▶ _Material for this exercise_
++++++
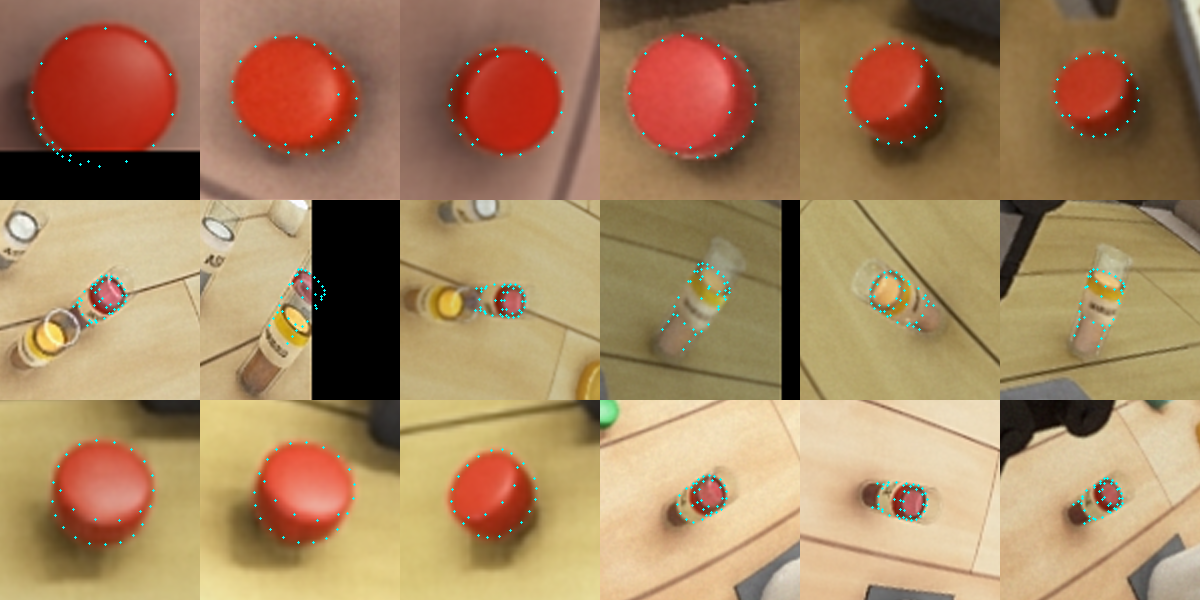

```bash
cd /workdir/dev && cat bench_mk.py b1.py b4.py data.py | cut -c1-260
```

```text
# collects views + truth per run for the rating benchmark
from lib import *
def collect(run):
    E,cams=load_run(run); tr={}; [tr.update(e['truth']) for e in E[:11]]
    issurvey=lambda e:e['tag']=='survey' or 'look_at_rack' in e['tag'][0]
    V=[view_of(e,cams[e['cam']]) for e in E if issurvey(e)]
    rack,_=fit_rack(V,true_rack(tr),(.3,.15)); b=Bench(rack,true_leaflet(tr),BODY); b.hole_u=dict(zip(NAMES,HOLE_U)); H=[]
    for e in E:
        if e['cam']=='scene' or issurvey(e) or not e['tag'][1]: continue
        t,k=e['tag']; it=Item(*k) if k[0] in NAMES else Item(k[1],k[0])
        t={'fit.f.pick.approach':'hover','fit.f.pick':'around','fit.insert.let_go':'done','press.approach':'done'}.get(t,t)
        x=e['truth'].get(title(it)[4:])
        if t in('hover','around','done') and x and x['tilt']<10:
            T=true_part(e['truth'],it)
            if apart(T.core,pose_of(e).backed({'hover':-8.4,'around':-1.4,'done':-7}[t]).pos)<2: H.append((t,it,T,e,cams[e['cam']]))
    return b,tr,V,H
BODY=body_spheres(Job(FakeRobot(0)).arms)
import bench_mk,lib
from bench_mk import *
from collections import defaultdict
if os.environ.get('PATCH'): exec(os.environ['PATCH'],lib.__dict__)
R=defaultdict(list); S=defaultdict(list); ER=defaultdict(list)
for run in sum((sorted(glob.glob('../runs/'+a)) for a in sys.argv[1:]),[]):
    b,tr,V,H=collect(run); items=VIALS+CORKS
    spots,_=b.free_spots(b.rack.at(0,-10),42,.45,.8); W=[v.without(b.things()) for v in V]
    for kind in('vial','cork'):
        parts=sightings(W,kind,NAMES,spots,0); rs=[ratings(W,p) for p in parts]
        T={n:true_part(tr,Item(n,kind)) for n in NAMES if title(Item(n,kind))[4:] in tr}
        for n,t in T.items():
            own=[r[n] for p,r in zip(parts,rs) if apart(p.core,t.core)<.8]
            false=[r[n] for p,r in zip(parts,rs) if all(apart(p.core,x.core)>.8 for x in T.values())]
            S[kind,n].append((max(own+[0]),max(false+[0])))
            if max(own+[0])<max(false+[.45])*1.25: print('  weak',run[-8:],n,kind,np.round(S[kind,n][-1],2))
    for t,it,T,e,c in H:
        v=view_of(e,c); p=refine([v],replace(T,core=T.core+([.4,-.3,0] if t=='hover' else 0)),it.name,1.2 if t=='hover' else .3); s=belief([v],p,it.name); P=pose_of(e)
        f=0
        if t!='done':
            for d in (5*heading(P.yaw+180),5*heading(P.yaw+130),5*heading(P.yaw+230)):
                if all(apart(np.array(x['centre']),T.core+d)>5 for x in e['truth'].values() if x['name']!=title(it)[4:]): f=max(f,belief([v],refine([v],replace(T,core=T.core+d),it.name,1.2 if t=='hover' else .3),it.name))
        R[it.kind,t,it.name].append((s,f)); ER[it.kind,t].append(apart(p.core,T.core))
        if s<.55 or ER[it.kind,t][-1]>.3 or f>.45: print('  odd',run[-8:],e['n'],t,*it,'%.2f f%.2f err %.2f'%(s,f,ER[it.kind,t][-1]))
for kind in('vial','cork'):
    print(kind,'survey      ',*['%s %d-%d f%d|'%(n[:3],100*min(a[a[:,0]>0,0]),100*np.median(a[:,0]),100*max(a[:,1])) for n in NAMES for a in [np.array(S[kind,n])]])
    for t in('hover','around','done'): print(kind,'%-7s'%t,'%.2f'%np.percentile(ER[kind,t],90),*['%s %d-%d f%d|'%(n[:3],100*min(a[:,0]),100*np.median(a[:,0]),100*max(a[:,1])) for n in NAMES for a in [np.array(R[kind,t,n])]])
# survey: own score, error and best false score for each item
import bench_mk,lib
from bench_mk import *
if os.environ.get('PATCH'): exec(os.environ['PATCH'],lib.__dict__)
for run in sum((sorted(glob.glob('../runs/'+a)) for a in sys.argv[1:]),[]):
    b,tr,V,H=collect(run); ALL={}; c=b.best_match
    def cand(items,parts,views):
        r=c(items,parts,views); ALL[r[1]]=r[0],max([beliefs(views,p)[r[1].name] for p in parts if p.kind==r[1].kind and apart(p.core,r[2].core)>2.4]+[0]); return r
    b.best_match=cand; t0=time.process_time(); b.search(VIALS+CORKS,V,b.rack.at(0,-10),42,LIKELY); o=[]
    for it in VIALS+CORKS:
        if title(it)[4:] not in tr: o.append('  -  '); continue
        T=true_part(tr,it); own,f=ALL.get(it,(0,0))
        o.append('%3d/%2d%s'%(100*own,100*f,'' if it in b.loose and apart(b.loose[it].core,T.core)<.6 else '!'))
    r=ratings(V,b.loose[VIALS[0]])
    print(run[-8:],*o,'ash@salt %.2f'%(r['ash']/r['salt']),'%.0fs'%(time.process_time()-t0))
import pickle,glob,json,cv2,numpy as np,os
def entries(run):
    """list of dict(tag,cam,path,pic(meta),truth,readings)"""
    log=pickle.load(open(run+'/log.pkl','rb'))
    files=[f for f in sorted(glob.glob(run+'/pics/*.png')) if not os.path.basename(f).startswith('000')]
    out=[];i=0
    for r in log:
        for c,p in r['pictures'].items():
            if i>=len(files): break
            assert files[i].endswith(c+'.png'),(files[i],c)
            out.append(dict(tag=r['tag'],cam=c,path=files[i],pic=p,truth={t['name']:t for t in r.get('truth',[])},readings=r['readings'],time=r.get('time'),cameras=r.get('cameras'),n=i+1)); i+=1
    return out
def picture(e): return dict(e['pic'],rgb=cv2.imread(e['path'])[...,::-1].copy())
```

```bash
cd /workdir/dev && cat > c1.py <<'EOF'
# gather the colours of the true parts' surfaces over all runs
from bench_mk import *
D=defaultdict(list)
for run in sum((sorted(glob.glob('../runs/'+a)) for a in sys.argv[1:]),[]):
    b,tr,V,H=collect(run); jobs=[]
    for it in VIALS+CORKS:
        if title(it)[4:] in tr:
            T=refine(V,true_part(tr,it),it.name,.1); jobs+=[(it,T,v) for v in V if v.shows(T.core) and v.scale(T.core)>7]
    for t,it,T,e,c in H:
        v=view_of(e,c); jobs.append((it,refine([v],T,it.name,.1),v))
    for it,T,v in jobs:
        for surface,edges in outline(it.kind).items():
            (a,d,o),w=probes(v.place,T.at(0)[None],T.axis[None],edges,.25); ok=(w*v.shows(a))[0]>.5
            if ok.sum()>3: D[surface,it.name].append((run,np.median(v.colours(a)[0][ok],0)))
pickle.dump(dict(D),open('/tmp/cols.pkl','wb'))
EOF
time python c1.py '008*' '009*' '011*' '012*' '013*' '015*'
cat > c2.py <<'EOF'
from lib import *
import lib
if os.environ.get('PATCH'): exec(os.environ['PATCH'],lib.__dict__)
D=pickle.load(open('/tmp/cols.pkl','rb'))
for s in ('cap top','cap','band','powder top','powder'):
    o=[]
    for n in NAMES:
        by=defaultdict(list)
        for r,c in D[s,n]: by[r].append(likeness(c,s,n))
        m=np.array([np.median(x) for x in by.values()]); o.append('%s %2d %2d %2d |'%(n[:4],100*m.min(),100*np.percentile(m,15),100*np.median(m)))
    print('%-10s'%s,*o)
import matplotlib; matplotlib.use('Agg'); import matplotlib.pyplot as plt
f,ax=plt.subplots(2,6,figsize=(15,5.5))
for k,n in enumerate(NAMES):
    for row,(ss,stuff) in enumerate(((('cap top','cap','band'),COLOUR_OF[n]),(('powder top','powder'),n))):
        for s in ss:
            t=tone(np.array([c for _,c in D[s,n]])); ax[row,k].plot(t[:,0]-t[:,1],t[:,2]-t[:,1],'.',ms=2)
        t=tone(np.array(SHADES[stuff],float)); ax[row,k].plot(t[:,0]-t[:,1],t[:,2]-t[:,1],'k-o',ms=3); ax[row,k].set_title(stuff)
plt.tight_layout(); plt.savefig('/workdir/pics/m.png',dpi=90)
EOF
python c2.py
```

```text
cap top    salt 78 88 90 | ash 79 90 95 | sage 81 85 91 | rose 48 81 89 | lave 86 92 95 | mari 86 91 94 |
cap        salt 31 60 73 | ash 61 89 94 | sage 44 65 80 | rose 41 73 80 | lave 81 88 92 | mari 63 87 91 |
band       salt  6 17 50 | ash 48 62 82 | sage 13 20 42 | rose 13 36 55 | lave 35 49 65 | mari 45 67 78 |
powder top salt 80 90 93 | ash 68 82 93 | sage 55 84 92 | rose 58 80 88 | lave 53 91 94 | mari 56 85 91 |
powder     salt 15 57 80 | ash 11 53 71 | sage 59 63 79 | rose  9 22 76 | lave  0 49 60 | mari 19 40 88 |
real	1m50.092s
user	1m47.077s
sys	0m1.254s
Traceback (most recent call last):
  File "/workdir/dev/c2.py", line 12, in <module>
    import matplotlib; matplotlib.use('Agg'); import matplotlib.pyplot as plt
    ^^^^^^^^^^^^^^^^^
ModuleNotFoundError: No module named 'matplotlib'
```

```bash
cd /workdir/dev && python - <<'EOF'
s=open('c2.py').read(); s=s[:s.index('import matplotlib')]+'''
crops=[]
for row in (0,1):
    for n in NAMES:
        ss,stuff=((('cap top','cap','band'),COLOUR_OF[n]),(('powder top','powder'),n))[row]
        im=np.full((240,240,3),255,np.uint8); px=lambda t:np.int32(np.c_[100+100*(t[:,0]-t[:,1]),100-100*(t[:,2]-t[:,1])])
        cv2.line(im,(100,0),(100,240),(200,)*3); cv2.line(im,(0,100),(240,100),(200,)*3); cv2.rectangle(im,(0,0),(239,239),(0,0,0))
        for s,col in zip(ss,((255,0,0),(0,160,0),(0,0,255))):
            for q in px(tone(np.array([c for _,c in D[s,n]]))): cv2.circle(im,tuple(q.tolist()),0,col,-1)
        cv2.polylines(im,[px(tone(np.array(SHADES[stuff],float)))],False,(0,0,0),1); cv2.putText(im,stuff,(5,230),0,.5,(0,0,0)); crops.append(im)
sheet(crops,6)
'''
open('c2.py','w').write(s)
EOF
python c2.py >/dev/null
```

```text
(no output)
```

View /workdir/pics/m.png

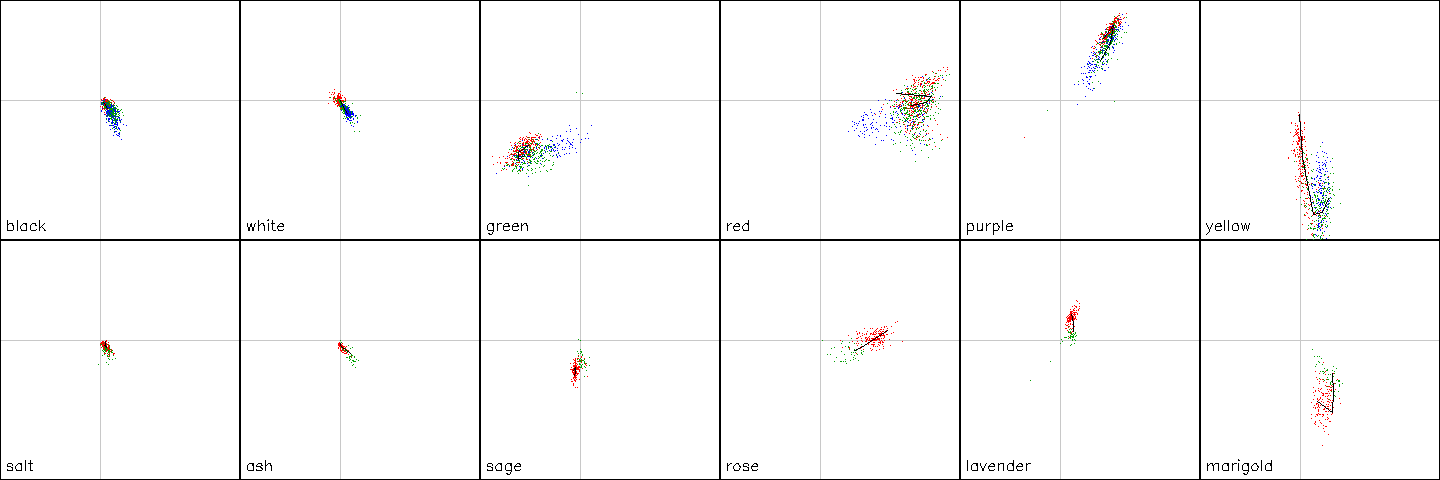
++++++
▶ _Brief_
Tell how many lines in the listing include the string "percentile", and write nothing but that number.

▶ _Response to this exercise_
2